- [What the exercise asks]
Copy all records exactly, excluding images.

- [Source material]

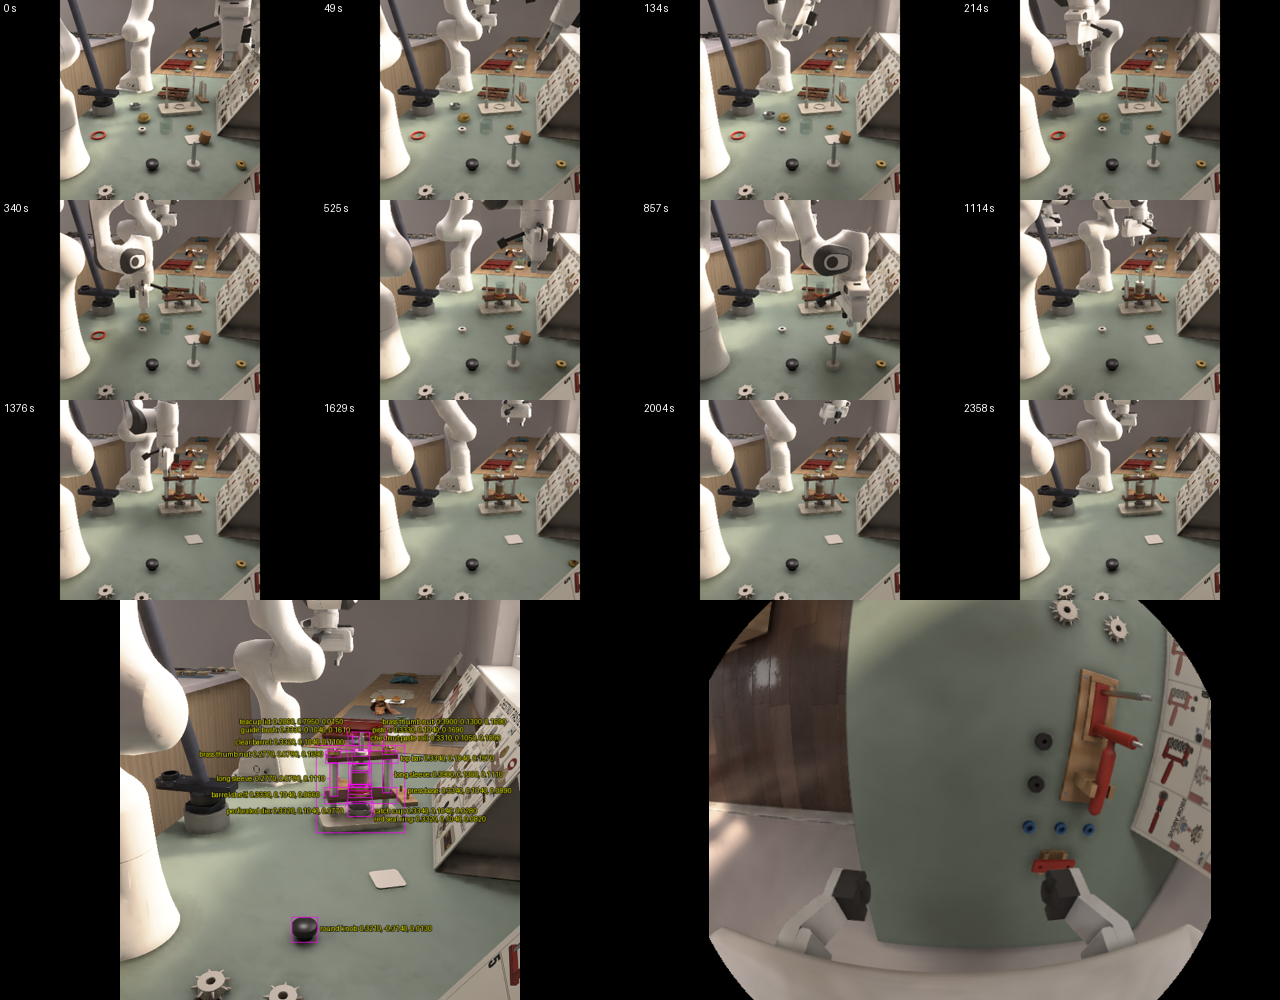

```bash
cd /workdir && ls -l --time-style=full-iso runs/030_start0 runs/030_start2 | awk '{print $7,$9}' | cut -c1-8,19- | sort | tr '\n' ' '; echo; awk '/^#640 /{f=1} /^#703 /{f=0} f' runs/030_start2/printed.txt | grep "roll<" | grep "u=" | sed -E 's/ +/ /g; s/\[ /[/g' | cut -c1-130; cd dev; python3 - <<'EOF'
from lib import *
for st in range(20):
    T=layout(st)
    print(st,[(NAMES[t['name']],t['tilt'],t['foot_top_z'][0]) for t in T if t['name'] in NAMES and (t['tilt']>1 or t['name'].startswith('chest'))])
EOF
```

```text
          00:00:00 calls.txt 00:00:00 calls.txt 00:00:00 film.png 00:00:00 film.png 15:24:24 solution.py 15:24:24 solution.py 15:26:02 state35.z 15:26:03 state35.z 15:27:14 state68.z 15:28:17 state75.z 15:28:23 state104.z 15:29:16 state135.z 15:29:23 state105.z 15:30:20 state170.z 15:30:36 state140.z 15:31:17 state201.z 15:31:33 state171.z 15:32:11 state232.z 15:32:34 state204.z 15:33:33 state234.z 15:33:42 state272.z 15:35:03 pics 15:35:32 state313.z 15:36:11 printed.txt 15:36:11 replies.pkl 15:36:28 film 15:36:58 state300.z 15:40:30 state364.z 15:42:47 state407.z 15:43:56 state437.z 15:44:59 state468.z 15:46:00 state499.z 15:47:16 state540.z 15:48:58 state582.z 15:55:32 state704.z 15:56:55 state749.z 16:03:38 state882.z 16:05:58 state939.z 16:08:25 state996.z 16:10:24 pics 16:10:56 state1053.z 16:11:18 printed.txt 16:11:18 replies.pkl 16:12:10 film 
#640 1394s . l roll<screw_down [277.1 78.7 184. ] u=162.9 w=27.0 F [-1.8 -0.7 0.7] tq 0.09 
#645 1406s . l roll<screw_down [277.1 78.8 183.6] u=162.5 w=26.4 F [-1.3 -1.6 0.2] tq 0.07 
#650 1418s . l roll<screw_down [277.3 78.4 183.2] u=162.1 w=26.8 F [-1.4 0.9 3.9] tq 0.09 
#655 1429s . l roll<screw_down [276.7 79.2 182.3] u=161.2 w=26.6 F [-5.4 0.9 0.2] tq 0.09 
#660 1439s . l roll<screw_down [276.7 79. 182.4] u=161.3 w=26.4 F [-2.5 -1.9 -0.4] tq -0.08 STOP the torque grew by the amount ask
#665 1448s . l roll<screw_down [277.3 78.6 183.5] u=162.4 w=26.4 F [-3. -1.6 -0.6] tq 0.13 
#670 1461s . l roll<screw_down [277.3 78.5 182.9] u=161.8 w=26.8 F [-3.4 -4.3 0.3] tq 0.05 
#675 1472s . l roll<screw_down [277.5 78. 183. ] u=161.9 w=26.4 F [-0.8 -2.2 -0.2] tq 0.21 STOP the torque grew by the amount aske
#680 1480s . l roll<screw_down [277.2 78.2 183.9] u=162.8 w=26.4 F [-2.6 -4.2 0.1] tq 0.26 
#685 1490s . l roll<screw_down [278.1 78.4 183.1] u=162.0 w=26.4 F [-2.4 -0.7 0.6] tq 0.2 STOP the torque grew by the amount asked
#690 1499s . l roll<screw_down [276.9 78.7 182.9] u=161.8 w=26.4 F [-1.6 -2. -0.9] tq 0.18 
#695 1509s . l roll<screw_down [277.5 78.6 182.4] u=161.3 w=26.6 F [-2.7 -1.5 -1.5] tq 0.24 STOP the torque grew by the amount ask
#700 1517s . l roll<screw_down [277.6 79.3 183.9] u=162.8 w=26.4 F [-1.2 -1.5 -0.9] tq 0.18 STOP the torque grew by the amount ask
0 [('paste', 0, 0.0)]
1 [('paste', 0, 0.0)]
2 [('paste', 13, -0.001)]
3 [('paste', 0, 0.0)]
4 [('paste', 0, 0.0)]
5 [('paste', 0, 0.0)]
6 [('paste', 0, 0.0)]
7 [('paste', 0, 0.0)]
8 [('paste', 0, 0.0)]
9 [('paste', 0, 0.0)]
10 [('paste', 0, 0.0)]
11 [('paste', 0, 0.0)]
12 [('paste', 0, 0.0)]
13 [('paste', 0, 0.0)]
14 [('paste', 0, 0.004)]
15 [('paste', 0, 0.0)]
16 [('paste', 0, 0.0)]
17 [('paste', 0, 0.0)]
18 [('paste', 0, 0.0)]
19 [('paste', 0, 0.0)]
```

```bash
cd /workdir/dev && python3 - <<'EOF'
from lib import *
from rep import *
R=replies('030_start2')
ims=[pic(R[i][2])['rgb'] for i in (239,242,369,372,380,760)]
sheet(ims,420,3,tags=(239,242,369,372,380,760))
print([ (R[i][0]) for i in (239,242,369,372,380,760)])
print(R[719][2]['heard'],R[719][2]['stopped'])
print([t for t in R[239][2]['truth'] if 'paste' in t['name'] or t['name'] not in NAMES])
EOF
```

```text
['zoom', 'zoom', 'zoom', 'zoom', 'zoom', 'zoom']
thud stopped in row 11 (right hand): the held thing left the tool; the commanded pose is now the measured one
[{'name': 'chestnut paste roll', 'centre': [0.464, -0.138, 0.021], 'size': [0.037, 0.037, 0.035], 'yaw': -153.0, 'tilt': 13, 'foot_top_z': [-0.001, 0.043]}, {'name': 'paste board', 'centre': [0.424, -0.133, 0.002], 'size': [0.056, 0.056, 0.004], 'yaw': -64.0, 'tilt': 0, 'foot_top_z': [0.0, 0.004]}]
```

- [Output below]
```bash
cd /workdir && ls -l --time-style=full-iso runs/030_start0 runs/030_start2 | awk '{print $7,$9}' | cut -c1-8,19- | sort | tr '\n' ' '; echo; awk '/^#640 /{f=1} /^#703 /{f=0} f' runs/030_start2/printed.txt | grep "roll<" | grep "u=" | sed -E 's/ +/ /g; s/\[ /[/g' | cut -c1-130; cd dev; python3 - <<'EOF'
from lib import *
for st in range(20):
    T=layout(st)
    print(st,[(NAMES[t['name']],t['tilt'],t['foot_top_z'][0]) for t in T if t['name'] in NAMES and (t['tilt']>1 or t['name'].startswith('chest'))])
EOF
```

```text
          00:00:00 calls.txt 00:00:00 calls.txt 00:00:00 film.png 00:00:00 film.png 15:24:24 solution.py 15:24:24 solution.py 15:26:02 state35.z 15:26:03 state35.z 15:27:14 state68.z 15:28:17 state75.z 15:28:23 state104.z 15:29:16 state135.z 15:29:23 state105.z 15:30:20 state170.z 15:30:36 state140.z 15:31:17 state201.z 15:31:33 state171.z 15:32:11 state232.z 15:32:34 state204.z 15:33:33 state234.z 15:33:42 state272.z 15:35:03 pics 15:35:32 state313.z 15:36:11 printed.txt 15:36:11 replies.pkl 15:36:28 film 15:36:58 state300.z 15:40:30 state364.z 15:42:47 state407.z 15:43:56 state437.z 15:44:59 state468.z 15:46:00 state499.z 15:47:16 state540.z 15:48:58 state582.z 15:55:32 state704.z 15:56:55 state749.z 16:03:38 state882.z 16:05:58 state939.z 16:08:25 state996.z 16:10:24 pics 16:10:56 state1053.z 16:11:18 printed.txt 16:11:18 replies.pkl 16:12:10 film 
#640 1394s . l roll<screw_down [277.1 78.7 184. ] u=162.9 w=27.0 F [-1.8 -0.7 0.7] tq 0.09 
#645 1406s . l roll<screw_down [277.1 78.8 183.6] u=162.5 w=26.4 F [-1.3 -1.6 0.2] tq 0.07 
#650 1418s . l roll<screw_down [277.3 78.4 183.2] u=162.1 w=26.8 F [-1.4 0.9 3.9] tq 0.09 
#655 1429s . l roll<screw_down [276.7 79.2 182.3] u=161.2 w=26.6 F [-5.4 0.9 0.2] tq 0.09 
#660 1439s . l roll<screw_down [276.7 79. 182.4] u=161.3 w=26.4 F [-2.5 -1.9 -0.4] tq -0.08 STOP the torque grew by the amount ask
#665 1448s . l roll<screw_down [277.3 78.6 183.5] u=162.4 w=26.4 F [-3. -1.6 -0.6] tq 0.13 
#670 1461s . l roll<screw_down [277.3 78.5 182.9] u=161.8 w=26.8 F [-3.4 -4.3 0.3] tq 0.05 
#675 1472s . l roll<screw_down [277.5 78. 183. ] u=161.9 w=26.4 F [-0.8 -2.2 -0.2] tq 0.21 STOP the torque grew by the amount aske
#680 1480s . l roll<screw_down [277.2 78.2 183.9] u=162.8 w=26.4 F [-2.6 -4.2 0.1] tq 0.26 
#685 1490s . l roll<screw_down [278.1 78.4 183.1] u=162.0 w=26.4 F [-2.4 -0.7 0.6] tq 0.2 STOP the torque grew by the amount asked
#690 1499s . l roll<screw_down [276.9 78.7 182.9] u=161.8 w=26.4 F [-1.6 -2. -0.9] tq 0.18 
#695 1509s . l roll<screw_down [277.5 78.6 182.4] u=161.3 w=26.6 F [-2.7 -1.5 -1.5] tq 0.24 STOP the torque grew by the amount ask
#700 1517s . l roll<screw_down [277.6 79.3 183.9] u=162.8 w=26.4 F [-1.2 -1.5 -0.9] tq 0.18 STOP the torque grew by the amount ask
0 [('paste', 0, 0.0)]
1 [('paste', 0, 0.0)]
2 [('paste', 13, -0.001)]
3 [('paste', 0, 0.0)]
4 [('paste', 0, 0.0)]
5 [('paste', 0, 0.0)]
6 [('paste', 0, 0.0)]
7 [('paste', 0, 0.0)]
8 [('paste', 0, 0.0)]
9 [('paste', 0, 0.0)]
10 [('paste', 0, 0.0)]
11 [('paste', 0, 0.0)]
12 [('paste', 0, 0.0)]
13 [('paste', 0, 0.0)]
14 [('paste', 0, 0.004)]
15 [('paste', 0, 0.0)]
16 [('paste', 0, 0.0)]
17 [('paste', 0, 0.0)]
18 [('paste', 0, 0.0)]
19 [('paste', 0, 0.0)]
```

```bash
cd /workdir/dev && python3 - <<'EOF'
from lib import *
from rep import *
R=replies('030_start2')
ims=[pic(R[i][2])['rgb'] for i in (239,242,369,372,380,760)]
sheet(ims,420,3,tags=(239,242,369,372,380,760))
print([ (R[i][0]) for i in (239,242,369,372,380,760)])
print(R[719][2]['heard'],R[719][2]['stopped'])
print([t for t in R[239][2]['truth'] if 'paste' in t['name'] or t['name'] not in NAMES])
EOF
```

```text
['zoom', 'zoom', 'zoom', 'zoom', 'zoom', 'zoom']
thud stopped in row 11 (right hand): the held thing left the tool; the commanded pose is now the measured one
[{'name': 'chestnut paste roll', 'centre': [0.464, -0.138, 0.021], 'size': [0.037, 0.037, 0.035], 'yaw': -153.0, 'tilt': 13, 'foot_top_z': [-0.001, 0.043]}, {'name': 'paste board', 'centre': [0.424, -0.133, 0.002], 'size': [0.056, 0.056, 0.004], 'yaw': -64.0, 'tilt': 0, 'foot_top_z': [0.0, 0.004]}]
```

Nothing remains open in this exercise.